Gábor Balog

Personal information
- Born: 2 September 1990 (age 35) Békéscsaba, Hungary

Medal record
Representing Hungary
Men's swimming
European Championships (LC)
| Bronze medal – third place | 2014 Berlin | 200 m backstroke |
| Bronze medal – third place | 2016 London | 4×100 m medley |
| Bronze medal – third place | 2016 London | 4×100 m mixed medley |
European Junior Championship (LC)
| Silver medal – second place | 2008 Belgrade | 200 m backstroke |
| Bronze medal – third place | 2007 Antwerp | 200 m backstroke |
| Bronze medal – third place | 2007 Antwerp | 4×100 m medley |
Men's lifesaving
World Games
| Gold medal – first place | 2022 Birmingham | 4x50 m obstacle |
| Gold medal – first place | 2022 Birmingham | 4x50 m medley |

= Gábor Balog =

Hungarian swimmer (born 1990)

Gábor Balog (born 2 September 1990 in Békéscsaba) is a Hungarian swimmer, who competed at the 2008, 2012 and 2016 Summer Olympics.
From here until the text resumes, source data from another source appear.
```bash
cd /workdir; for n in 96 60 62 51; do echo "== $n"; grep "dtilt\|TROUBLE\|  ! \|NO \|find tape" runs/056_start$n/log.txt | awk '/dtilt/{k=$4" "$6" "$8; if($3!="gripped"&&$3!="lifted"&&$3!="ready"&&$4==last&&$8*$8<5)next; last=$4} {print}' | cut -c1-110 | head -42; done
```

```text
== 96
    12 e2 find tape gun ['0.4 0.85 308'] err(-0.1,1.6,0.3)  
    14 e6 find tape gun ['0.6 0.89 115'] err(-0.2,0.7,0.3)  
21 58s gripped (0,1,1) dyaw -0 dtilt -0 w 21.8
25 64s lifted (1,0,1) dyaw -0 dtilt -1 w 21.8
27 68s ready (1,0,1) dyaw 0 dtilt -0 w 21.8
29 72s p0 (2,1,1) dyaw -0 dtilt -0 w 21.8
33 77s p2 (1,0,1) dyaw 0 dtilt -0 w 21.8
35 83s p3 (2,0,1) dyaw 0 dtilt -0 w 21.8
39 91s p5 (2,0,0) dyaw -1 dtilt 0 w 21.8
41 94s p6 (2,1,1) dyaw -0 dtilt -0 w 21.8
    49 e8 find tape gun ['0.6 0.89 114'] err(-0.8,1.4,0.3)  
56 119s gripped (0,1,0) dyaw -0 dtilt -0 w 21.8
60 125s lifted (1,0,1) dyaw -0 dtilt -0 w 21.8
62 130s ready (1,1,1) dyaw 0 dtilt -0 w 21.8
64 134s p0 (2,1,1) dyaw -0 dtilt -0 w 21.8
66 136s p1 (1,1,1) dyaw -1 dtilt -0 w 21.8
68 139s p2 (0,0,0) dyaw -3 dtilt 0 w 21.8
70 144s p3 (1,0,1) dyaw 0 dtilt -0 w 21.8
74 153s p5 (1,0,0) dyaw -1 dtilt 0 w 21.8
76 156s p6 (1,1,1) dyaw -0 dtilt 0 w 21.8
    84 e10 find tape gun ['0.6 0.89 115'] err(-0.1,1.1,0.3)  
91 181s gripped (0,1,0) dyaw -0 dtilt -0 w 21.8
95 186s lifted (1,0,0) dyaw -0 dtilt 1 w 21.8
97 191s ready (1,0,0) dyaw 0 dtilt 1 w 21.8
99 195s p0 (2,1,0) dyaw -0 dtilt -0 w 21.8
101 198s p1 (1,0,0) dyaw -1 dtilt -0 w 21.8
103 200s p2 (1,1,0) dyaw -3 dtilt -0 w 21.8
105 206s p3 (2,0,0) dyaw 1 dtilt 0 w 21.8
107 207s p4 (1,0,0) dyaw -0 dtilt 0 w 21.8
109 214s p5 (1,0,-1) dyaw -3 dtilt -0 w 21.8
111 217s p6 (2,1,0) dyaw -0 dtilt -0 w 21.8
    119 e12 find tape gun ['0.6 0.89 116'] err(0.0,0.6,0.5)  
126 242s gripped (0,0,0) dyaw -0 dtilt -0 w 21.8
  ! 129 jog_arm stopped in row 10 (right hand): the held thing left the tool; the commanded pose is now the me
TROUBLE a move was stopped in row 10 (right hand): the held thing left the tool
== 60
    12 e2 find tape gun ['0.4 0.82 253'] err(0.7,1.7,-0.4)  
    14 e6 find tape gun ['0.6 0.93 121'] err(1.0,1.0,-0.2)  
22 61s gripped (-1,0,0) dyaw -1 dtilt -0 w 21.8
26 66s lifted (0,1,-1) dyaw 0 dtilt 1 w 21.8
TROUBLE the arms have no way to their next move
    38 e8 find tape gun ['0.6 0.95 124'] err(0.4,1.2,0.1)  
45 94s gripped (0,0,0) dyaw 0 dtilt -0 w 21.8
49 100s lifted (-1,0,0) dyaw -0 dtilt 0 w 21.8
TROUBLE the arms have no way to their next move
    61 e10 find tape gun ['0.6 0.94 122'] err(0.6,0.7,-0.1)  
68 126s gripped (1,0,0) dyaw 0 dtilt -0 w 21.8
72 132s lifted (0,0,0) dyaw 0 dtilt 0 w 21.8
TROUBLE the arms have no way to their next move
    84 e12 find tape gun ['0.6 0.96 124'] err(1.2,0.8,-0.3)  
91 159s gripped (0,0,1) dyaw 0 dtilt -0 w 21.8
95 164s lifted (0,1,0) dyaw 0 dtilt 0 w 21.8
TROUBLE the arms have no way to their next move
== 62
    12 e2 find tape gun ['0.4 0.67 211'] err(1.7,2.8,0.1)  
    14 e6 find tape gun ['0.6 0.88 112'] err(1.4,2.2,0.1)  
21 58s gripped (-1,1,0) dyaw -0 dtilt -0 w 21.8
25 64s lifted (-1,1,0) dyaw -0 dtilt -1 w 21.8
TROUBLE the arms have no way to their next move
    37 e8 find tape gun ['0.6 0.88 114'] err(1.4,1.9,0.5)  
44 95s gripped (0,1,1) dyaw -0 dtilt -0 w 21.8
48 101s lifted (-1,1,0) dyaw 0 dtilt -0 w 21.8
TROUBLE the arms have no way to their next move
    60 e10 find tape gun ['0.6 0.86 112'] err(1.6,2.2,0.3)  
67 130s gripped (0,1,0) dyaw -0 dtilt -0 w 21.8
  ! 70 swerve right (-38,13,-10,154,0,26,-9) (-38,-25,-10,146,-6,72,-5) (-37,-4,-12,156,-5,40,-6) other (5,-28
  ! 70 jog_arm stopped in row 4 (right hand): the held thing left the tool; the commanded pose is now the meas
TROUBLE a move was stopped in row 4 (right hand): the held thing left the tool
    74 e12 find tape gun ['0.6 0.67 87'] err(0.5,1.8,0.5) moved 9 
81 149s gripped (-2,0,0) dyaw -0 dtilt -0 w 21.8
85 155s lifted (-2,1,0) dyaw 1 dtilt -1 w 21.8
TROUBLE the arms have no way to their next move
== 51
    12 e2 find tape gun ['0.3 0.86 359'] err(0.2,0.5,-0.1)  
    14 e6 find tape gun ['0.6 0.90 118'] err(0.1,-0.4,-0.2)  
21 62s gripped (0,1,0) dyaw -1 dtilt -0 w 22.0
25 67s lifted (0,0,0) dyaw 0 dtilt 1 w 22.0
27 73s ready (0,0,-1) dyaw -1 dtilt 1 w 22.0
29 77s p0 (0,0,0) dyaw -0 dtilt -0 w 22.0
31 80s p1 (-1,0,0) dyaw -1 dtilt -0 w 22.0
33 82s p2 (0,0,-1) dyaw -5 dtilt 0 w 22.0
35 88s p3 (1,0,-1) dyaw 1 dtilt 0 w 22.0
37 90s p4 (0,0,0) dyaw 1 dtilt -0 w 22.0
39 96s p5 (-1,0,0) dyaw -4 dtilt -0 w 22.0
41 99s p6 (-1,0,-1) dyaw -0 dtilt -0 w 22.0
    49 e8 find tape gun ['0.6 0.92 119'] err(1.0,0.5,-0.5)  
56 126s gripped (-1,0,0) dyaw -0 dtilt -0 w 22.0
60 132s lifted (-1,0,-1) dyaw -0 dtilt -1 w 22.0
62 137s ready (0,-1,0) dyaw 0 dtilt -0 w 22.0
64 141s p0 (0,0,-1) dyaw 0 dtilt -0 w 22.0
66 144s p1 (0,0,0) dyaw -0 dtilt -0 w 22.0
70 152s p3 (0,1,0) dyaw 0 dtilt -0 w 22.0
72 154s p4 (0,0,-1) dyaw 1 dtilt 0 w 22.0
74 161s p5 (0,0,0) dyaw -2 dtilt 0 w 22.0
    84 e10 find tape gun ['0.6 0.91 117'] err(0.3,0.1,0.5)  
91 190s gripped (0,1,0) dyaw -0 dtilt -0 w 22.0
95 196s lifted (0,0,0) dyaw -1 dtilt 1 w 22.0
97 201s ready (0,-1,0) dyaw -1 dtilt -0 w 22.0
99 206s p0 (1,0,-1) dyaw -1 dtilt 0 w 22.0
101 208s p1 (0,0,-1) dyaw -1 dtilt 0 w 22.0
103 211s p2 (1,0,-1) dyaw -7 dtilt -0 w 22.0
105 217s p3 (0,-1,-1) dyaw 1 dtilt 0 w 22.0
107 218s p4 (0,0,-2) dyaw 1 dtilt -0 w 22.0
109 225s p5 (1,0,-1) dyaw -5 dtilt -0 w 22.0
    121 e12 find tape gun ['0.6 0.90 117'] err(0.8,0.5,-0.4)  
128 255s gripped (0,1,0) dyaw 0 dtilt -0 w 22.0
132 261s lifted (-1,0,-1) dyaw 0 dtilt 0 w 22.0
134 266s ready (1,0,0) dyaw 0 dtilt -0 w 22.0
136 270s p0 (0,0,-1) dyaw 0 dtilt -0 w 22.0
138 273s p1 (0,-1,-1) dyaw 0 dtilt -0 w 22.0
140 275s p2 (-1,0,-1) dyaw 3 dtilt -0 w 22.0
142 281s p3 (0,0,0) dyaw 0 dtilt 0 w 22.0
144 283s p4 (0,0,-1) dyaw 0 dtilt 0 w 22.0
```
At the 2008 Summer Olympics, he competed in the men's 200 metre backstroke only. At the 2012 Summer Olympics, he competed in the Men's 200 metre backstroke, finishing in 5th place overall in the heats, and 5th place in his semifinal, failing to make the final. He also competed as part of the Hungarian men's 4 × 100 m freestyle relay team. At the 2016 Summer Olympics, he competed in different events, the 100 m backstroke and the 4 × 100 m medley relay.